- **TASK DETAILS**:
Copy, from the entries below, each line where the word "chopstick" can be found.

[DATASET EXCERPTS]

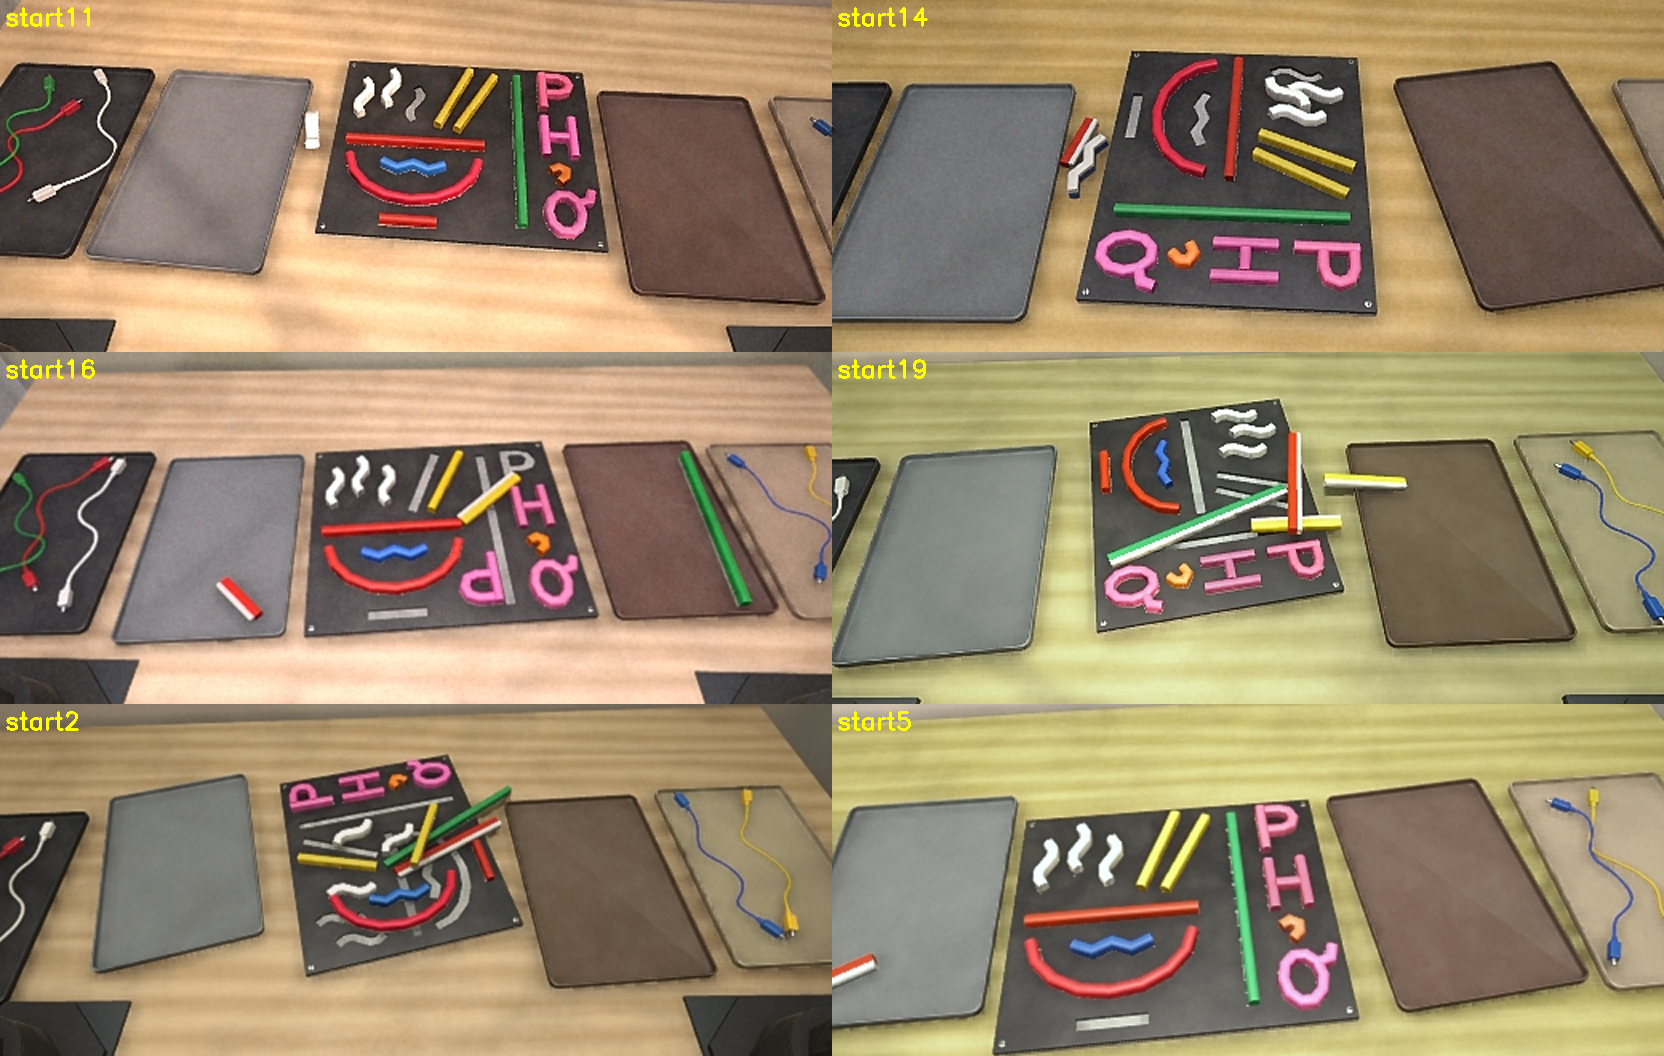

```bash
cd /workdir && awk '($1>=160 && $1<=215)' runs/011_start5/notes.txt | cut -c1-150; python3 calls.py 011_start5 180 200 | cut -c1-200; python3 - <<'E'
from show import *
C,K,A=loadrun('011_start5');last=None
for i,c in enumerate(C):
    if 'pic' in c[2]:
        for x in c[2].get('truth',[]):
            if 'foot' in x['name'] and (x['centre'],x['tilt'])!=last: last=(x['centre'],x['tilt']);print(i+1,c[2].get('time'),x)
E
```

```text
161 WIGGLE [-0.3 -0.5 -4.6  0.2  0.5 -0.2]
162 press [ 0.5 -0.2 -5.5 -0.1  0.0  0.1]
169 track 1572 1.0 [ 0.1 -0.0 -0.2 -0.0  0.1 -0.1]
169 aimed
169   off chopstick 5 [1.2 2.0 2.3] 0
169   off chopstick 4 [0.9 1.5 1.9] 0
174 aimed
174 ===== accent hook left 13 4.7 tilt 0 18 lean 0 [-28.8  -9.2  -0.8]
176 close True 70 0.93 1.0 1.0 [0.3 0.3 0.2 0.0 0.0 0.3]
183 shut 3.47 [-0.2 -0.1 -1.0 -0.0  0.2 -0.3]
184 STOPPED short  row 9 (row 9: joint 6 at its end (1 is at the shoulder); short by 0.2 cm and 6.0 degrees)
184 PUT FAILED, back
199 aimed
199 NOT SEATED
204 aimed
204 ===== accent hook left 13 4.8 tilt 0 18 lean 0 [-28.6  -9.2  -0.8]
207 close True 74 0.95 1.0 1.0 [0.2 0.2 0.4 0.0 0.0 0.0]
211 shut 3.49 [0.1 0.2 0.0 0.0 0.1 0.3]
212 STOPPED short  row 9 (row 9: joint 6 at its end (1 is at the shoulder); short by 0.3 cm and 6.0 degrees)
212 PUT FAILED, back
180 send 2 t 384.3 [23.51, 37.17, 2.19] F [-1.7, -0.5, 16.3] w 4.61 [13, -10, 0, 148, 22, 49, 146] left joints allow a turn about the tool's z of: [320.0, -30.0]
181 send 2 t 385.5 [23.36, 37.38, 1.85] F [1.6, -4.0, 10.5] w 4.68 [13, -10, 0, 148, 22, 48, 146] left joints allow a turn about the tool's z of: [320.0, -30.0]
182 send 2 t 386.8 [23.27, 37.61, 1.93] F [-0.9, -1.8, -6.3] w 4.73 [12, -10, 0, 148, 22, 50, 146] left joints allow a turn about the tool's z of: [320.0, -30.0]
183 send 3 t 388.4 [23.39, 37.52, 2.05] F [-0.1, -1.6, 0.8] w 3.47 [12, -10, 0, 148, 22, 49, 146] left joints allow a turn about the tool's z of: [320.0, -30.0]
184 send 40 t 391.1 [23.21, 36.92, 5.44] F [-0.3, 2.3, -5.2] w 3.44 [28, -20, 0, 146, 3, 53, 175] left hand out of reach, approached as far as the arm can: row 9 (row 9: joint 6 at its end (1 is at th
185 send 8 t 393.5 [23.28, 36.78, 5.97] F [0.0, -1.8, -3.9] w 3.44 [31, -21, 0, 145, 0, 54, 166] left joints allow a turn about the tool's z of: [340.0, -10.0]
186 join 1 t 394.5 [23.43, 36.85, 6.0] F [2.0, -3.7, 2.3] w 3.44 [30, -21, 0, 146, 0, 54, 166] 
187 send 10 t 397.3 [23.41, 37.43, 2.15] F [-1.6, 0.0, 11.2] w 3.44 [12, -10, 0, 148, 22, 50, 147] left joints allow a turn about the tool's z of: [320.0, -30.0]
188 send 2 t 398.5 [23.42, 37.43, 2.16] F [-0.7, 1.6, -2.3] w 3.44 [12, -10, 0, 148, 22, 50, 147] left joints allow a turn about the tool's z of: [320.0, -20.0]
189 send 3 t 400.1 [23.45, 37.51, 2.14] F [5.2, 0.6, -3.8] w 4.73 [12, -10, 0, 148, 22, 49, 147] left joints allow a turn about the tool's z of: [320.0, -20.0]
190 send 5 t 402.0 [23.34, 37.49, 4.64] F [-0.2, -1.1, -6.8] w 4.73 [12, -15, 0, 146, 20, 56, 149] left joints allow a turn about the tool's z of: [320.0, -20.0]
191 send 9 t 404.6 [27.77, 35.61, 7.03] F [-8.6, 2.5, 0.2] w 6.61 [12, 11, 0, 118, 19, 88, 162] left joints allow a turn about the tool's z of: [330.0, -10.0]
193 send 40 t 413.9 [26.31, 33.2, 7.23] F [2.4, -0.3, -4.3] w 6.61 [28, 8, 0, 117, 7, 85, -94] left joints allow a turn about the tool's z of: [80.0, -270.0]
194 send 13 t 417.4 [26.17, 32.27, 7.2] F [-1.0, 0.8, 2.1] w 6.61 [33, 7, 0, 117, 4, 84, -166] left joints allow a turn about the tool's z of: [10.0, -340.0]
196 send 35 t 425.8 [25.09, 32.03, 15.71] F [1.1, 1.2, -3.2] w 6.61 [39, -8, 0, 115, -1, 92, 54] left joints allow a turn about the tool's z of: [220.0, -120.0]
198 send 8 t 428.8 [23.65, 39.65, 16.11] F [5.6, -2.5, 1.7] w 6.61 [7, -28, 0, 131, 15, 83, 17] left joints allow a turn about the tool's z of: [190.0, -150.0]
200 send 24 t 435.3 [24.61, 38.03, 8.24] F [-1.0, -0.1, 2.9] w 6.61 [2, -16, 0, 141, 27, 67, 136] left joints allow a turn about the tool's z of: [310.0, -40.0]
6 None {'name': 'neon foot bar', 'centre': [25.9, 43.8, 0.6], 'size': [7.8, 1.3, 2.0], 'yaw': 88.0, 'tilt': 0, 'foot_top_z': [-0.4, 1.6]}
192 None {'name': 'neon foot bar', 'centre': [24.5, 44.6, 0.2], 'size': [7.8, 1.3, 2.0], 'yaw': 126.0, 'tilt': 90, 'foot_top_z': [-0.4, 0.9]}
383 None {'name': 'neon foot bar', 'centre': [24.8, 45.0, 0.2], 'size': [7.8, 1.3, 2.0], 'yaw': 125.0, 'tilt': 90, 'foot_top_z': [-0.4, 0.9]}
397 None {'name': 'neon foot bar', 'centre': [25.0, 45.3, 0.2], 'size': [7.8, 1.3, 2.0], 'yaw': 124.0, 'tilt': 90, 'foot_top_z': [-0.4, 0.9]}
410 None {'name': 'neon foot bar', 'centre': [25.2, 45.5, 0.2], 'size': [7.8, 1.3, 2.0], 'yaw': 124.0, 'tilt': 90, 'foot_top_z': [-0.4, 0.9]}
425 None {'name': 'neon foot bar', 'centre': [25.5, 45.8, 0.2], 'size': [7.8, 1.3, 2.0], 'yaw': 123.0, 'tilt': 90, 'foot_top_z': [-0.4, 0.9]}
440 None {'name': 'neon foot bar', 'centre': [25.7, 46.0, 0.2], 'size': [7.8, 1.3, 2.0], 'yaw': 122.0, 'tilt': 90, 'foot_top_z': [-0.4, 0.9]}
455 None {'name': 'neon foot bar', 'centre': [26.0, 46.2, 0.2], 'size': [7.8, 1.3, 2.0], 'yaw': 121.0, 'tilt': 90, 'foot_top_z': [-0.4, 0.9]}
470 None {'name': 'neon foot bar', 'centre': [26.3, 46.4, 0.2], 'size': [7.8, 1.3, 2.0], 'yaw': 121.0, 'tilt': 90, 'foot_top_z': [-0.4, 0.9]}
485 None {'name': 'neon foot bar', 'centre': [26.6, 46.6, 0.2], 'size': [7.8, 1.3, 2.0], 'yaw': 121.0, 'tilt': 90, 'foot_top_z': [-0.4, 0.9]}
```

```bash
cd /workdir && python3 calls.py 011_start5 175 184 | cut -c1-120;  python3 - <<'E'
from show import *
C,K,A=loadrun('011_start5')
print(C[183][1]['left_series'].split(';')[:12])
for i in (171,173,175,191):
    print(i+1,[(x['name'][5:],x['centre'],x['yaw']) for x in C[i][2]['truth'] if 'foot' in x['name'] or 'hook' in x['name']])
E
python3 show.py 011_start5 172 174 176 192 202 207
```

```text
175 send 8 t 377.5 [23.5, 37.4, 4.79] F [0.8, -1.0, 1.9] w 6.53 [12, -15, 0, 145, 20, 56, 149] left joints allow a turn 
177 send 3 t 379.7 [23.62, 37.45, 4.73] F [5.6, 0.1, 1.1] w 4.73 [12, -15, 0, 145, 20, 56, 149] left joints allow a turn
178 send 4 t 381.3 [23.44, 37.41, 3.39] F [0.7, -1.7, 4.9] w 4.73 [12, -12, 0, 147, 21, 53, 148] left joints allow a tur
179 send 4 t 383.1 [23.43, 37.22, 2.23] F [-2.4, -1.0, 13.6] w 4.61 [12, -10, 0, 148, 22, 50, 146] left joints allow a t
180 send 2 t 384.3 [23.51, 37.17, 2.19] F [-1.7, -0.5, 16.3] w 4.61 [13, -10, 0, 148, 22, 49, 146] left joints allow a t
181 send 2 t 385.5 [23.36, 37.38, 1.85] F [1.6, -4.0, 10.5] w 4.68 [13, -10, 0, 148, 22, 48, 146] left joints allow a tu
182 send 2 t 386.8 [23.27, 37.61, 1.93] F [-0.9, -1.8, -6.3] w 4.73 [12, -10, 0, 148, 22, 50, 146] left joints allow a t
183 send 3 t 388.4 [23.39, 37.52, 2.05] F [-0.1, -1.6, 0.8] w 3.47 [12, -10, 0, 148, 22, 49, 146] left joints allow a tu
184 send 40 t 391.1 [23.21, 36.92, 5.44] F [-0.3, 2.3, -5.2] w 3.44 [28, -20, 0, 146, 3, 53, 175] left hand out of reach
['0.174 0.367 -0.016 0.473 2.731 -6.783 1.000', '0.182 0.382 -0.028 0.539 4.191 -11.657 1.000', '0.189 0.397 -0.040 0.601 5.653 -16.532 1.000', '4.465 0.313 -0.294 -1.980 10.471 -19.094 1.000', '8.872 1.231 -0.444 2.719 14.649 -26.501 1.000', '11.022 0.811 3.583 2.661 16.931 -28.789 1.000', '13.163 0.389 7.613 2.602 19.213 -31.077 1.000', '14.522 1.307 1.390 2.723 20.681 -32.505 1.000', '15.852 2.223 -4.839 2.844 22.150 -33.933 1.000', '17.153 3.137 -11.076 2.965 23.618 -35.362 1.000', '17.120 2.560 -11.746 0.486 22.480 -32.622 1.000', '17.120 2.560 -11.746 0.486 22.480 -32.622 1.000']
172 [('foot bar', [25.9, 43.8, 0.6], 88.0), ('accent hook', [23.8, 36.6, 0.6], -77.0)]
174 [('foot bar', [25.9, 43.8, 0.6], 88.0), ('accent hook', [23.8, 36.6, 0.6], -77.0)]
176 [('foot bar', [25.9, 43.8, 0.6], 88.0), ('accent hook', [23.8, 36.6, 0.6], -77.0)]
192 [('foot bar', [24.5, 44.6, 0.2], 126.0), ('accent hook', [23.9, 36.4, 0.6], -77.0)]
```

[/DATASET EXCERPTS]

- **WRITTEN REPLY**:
169   off chopstick 5 [1.2 2.0 2.3] 0
169   off chopstick 4 [0.9 1.5 1.9] 0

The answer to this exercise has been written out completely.